We hypothesized that people leaving on Sundays are more likely to be business travelers who need to be somewhere on Monday. Explore the hypothesis by seeing how if breaks down based on distance and time: if it’s true, you’d expect to see more Sunday evening flights to places that are far away.
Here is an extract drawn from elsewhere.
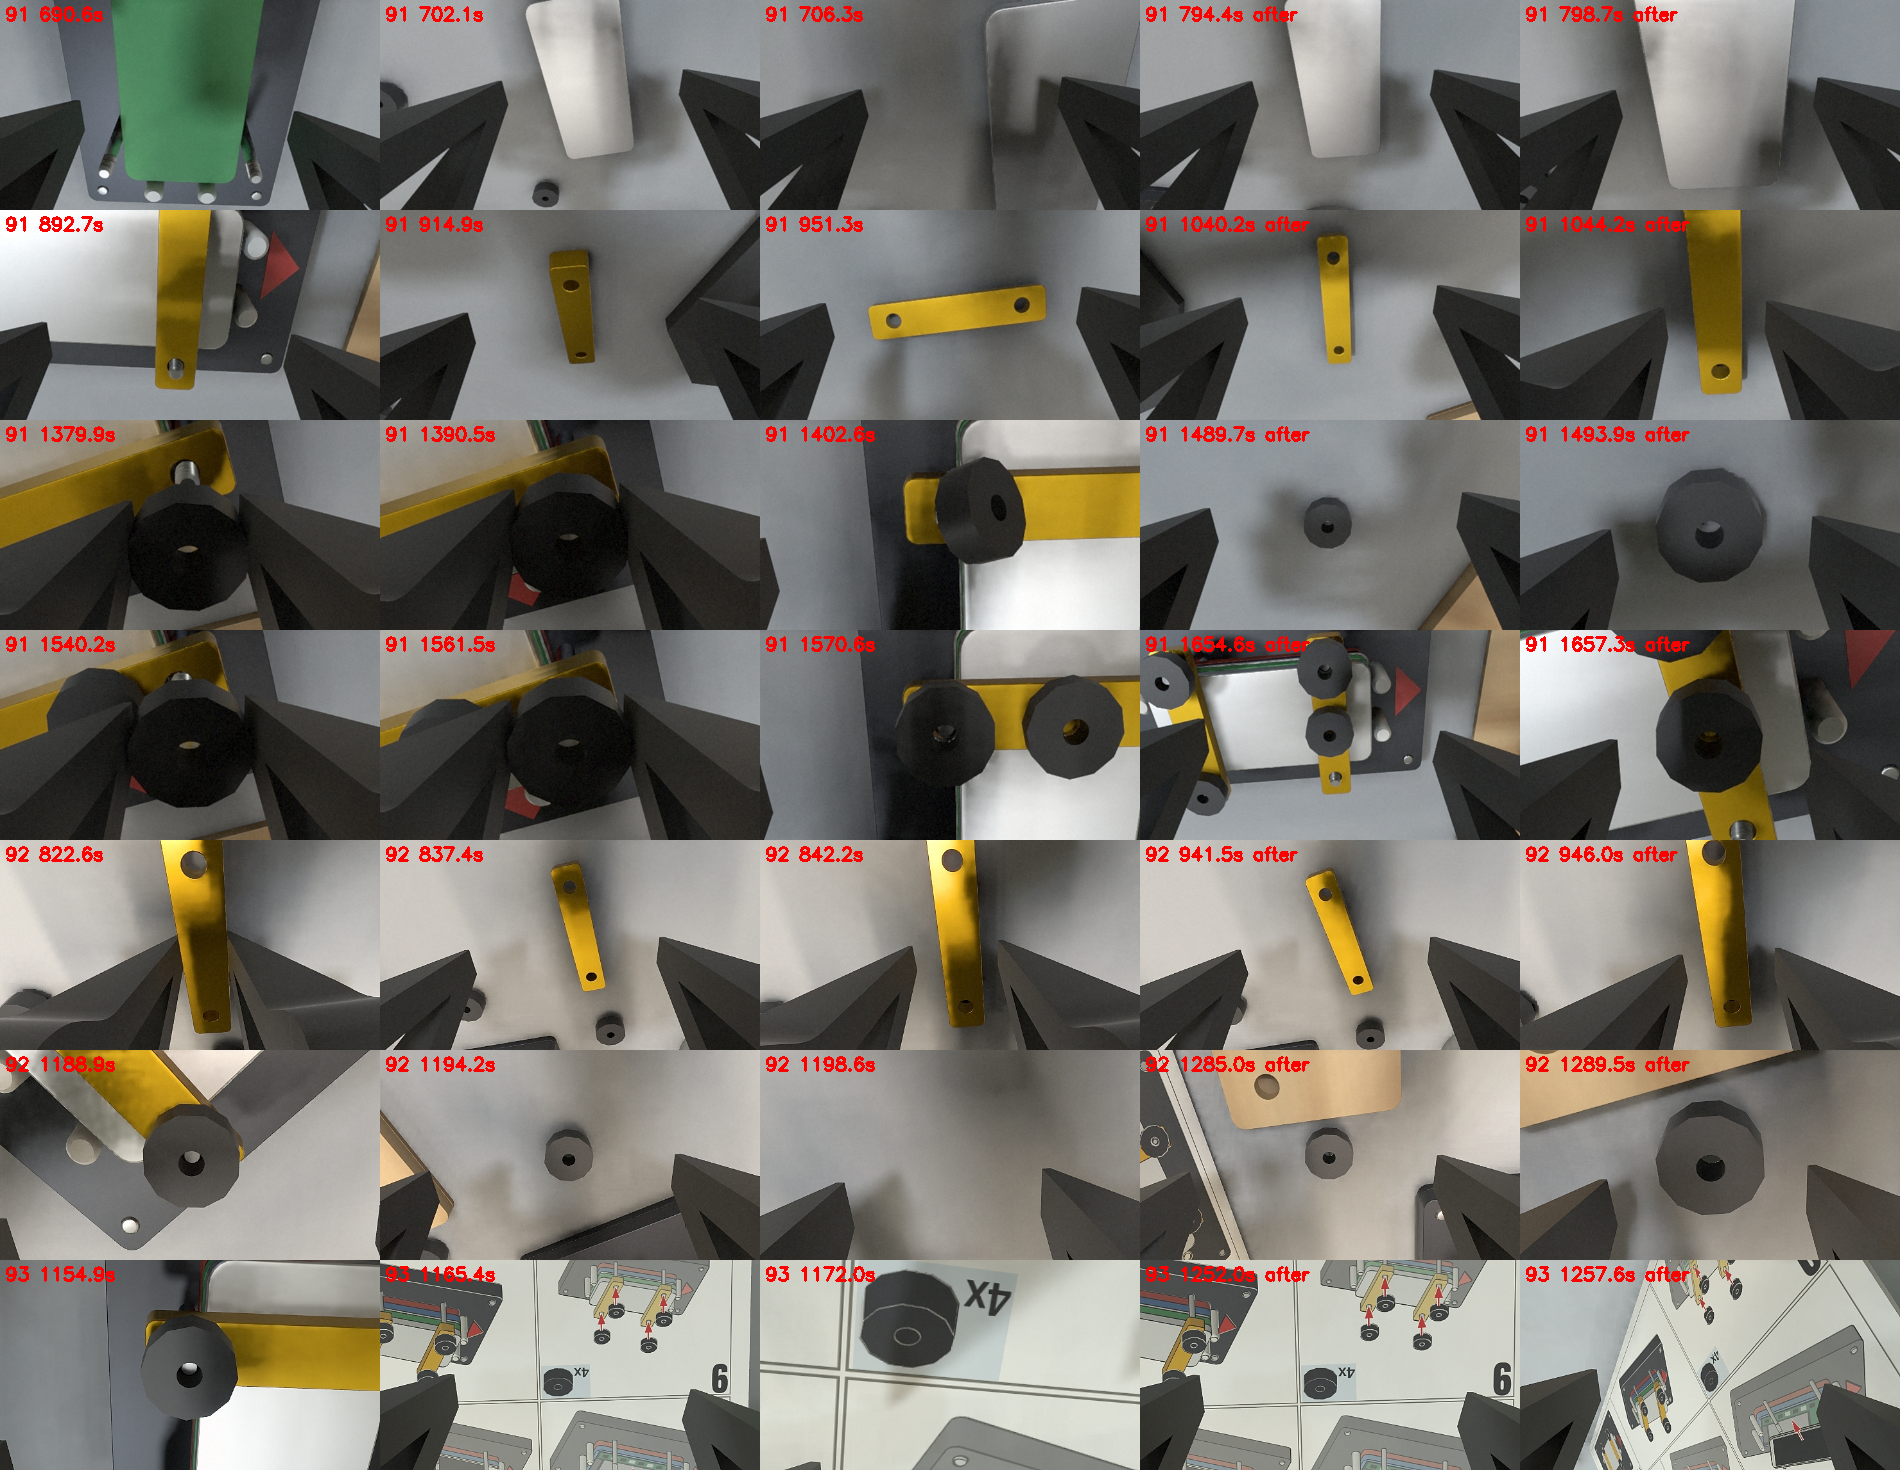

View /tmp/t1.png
# Beginner notice: the original R chunk header is "Question #7", however, if "ggplot" is called, there will be "pandoc" bug as shown below when knitting.
# pandoc: ~/NYCFlightsDataModel_files/figure-html/Question : openBinaryFile: does not exist (No such file or directory)
# Error: pandoc document conversion failed with error 1
# Execution halted
# Solution: delete the hashtag symbol (#) in the R chunk header

datQ7 <- flights %>%
  mutate(date = make_date(year, month, day),
         wday = wday(date, label = T)) %>%
  select(date, wday, distance, air_time, hour) %>%
  filter(hour != 1) #omit the single one record of 1 AM flight

datQ7 %>%
  ggplot(aes(wday, distance)) + geom_boxplot() +
  labs(x="Week", y="Traveling distance (miles)") + ggtitle("Boxplot 5")

datQ7 %>%
  group_by(wday) %>%
  summarise("Mean distance (miles)" = round(mean(distance)),
            "Median distance (miles)" = median(distance),
            "Mean duration (minutes)" = round(mean(air_time, na.rm = T)),
            "Median duration (minutes)" = median(air_time, na.rm = T)) %>%
  rename(Week = wday) %>%
  kable() %>% kable_styling()
Week Mean distance (miles) Median distance (miles) Mean duration (minutes) Median duration (minutes)
Sun 1055 937 152 130
Mon 1032 828 151 129
Tue 1027 820 150 128
Wed 1028 820 150 128
Thu 1033 828 150 128
Fri 1033 828 150 127
Sat 1081 944 154 134
# Visualized by "plotly" for interaction on the chart
htmltools::div(
  datQ7 %>%
    #show legend starting with Sunday
    mutate(wday = factor(wday, levels = rev(levels(wday)))) %>%
    group_by(wday, hour) %>%
    summarise(distMedian = median(distance)) %>%
    plot_ly(y = ~distMedian, x = ~hour, color = ~wday) %>%
    add_markers(showlegend = F) %>% add_lines() %>%
    layout(xaxis = list(title = "Hour", gridcolor = "#ffffff", zeroline = F),
           yaxis = list(title = "Median traveling distance (miles)", gridcolor = "#ffffff", zeroline = F),
           title = "Line chart 14", plot_bgcolor = "#ebebeb"), 
  align = "center")
datQ7 %>%
  group_by(wday, hour) %>%
  summarise(distMedian = median(distance)) %>%
  reshape2::acast(wday~hour, value.var="distMedian") %>%
  kable() %>% kable_styling()
5 6 7 8 9 10 11 12 13 14 15 16 17 18 19 20 21 22 23
Sun 1400 963 1041 1005 950 1017.0 820 746 762 762 765 764 1008 944 944 762 719 266 1598
Mon 1400 762 1035 872 944 872.0 888 746 762 762 765 762 950 997 937 762 719 266 1598
Tue 1400 760 1035 872 944 872.0 888 746 762 762 765 762 950 944 944 740 642 266 1598
Wed 1400 760 1035 833 937 872.0 888 746 762 762 764 762 1008 937 937 753 642 266 1598
Thu 1400 760 1035 872 944 872.0 888 746 762 762 765 764 1008 944 944 762 719 266 1598
Fri 1400 760 1035 872 944 809.5 888 746 762 762 765 764 950 944 937 762 733 266 1598
Sat 1400 937 1035 944 950 1028.0 937 738 937 764 888 944 1065 1020 1005 1023 937 266 1598

 

ANSWER: Above two tables, one boxplot and one line chart show that traveling distances in each day of the week are similar, though 100 miles more median distances are on Saturday and Sunday. As for the hypothesis that business trips take off on Sunday evenings, median distances are the same at 10 PM and 11 PM whichever day of the week it is.